Ob künstliche Intelligenz (KI) der Menschheit helfen oder sie zerstören wird, ist noch nicht entschieden. Aber sie könnte uns helfen, mit Walen zu sprechen.

Obligatorischer Findet Nemo-Clip:


Mit Walen sprechen? Ernsthaft?

Ganz im Ernst. Wissenschaftler auf der ganzen Welt sammeln Daten, um ein großes Sprachmodell zur Kommunikation mit Walen zu erstellen. Das Modell wäre die Grundlage für eine KI, die uns (theoretisch) sagen könnte, ob ein Wal „Hallo, Freund!“, „Bitte lass mich in Ruhe!“ oder etwas ganz anderes sagt.

Ein kurzer Überblick darüber, wie KI eine neue Sprache lernt

Generative KI-Tools wie Bard und ChatGPT verwenden Sprachmodelle. Vereinfacht ausgedrückt „lernen“ Sprachmodelle, welche Wörter in welcher Reihenfolge zusammengehören, indem sie riesige Mengen an Inhalten in einer bestehenden Sprache verarbeiten. Ein Beispiel: „Er mag seinen Kaffee mit Milch und zwei Stück Zucker“ lehrt einen Sprachmodell, dass die Wörter „Kaffee“, „Milch“ und „Zucker“ oft zusammen verwendet werden.
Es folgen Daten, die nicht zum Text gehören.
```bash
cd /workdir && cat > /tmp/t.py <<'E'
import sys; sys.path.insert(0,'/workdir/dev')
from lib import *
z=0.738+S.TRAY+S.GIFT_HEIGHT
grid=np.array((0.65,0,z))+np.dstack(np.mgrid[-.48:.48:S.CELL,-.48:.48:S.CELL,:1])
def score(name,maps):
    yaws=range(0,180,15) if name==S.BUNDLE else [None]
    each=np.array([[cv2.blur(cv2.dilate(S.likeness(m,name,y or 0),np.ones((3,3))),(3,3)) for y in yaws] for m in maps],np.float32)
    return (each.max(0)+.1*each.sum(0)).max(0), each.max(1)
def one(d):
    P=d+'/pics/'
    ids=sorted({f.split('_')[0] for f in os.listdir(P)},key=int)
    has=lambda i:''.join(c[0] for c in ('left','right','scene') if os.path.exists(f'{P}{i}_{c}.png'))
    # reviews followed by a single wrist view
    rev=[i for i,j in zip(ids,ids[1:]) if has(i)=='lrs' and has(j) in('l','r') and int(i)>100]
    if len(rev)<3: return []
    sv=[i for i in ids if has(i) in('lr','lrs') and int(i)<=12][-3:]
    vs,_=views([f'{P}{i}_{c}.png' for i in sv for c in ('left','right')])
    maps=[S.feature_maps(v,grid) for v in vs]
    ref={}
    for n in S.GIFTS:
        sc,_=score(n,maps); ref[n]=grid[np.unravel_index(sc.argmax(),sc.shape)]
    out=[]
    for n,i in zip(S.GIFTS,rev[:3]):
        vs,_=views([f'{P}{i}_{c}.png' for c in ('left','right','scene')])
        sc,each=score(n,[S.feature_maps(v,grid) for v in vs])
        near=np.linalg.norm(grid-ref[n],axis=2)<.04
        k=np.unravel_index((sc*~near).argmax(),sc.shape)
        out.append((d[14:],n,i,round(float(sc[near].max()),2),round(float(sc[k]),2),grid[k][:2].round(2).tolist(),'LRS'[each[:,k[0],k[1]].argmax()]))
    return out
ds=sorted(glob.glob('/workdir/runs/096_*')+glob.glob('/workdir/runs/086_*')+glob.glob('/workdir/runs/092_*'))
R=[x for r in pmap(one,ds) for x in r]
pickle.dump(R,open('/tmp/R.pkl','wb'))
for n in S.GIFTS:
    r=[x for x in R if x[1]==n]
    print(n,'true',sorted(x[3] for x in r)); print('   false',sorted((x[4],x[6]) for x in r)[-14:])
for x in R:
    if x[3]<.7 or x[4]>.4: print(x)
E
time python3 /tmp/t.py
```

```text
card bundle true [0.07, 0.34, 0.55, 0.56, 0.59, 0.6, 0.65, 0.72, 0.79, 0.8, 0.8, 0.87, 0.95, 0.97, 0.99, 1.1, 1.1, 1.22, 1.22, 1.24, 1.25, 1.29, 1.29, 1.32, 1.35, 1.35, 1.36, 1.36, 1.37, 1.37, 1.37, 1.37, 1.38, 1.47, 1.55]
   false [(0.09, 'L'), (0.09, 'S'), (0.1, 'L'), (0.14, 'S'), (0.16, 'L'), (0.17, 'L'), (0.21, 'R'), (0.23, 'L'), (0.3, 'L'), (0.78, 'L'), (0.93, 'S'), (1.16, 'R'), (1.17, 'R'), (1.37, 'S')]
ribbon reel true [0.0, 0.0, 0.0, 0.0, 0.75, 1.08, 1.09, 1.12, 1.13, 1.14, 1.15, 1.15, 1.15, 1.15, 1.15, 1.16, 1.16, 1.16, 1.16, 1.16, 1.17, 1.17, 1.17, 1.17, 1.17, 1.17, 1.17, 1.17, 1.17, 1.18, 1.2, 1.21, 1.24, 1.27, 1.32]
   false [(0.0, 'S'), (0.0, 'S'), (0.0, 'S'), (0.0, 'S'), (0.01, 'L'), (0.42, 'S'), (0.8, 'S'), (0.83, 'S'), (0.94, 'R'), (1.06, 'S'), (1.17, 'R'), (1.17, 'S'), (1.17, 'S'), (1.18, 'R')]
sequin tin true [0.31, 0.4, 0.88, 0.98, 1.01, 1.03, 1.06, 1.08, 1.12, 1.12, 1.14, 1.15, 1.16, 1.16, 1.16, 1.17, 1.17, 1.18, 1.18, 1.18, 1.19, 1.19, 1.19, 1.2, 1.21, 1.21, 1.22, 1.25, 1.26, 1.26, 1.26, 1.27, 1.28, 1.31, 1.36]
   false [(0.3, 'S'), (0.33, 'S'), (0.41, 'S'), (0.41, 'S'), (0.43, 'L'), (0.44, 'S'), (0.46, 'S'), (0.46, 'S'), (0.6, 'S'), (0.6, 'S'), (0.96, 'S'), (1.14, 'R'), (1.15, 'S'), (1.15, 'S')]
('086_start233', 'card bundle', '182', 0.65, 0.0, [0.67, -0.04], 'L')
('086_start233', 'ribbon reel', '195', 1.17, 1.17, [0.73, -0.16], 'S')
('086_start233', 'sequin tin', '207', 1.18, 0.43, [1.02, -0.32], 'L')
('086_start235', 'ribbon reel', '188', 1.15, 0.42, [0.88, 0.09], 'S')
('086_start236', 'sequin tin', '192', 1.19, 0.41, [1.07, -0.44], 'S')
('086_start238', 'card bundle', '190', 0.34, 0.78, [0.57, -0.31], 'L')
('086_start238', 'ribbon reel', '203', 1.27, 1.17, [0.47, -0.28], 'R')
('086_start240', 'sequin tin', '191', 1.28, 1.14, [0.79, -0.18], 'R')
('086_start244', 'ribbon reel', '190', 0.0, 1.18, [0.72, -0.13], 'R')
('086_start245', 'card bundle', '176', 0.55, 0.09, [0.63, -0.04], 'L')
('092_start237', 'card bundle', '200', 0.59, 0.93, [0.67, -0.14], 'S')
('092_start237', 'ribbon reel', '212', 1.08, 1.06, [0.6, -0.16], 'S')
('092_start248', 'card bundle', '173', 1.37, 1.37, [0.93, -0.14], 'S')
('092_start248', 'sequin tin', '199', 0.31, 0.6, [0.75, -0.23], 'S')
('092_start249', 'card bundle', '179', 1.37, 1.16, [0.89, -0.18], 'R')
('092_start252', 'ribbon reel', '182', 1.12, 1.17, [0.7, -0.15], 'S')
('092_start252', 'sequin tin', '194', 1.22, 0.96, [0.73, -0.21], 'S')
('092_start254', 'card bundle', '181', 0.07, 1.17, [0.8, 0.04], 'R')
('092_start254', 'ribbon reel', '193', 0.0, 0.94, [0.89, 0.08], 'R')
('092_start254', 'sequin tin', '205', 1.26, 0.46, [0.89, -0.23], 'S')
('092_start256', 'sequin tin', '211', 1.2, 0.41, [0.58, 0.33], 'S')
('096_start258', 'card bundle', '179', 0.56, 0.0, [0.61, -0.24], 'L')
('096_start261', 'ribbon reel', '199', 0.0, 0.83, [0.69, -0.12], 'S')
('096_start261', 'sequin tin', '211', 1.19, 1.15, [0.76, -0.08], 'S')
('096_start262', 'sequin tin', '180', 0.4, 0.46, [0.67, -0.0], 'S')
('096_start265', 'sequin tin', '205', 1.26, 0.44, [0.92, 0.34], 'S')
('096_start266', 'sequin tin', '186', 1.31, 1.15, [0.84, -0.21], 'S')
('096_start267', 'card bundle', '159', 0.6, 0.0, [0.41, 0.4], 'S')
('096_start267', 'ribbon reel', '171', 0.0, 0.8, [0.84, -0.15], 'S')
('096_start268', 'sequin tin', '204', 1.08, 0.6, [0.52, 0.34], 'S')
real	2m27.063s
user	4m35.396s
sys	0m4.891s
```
Mit anderen Worten lernen Sprachmodelle eine neue Sprache nicht, indem sie Grammatikregeln lernen. Sie lernen eine neue Sprache auch nicht, indem sie zuerst Englisch lernen und dann ins Spanisch übersetzte Inhalte verarbeiten. 

Was hat das mit der Kommunikation der Wale zu tun?

Wissenschaftler hoffen, dass ein Sprachmodell zur Kommunikation mit Walen entwickelt werden kann. 

Computer können auch Geräusche verarbeiten, die für menschliche Ohren nicht hörbar sind. Wissenswertes: Menschen können Geräusche im Bereich von 20 bis 20.000 Hz hören. Dahingegen können Delfine Klicks, Quietschen und andere Geräusche mit bis zu 160.000 Hz hören.

Künstliche Intelligenz ist außerdem viel besser darin, Nuancen zu erkennen. Hör dir dieses Gespräch zwischen Pottwalen an. Unser Gehirn ist nicht in der Lage zu unterscheiden, wann der eine und wann der andere Wal spricht. (Theoretisch) könnte ein Computer jedoch darauf trainiert werden, verschiedene Stimmen zu „hören“.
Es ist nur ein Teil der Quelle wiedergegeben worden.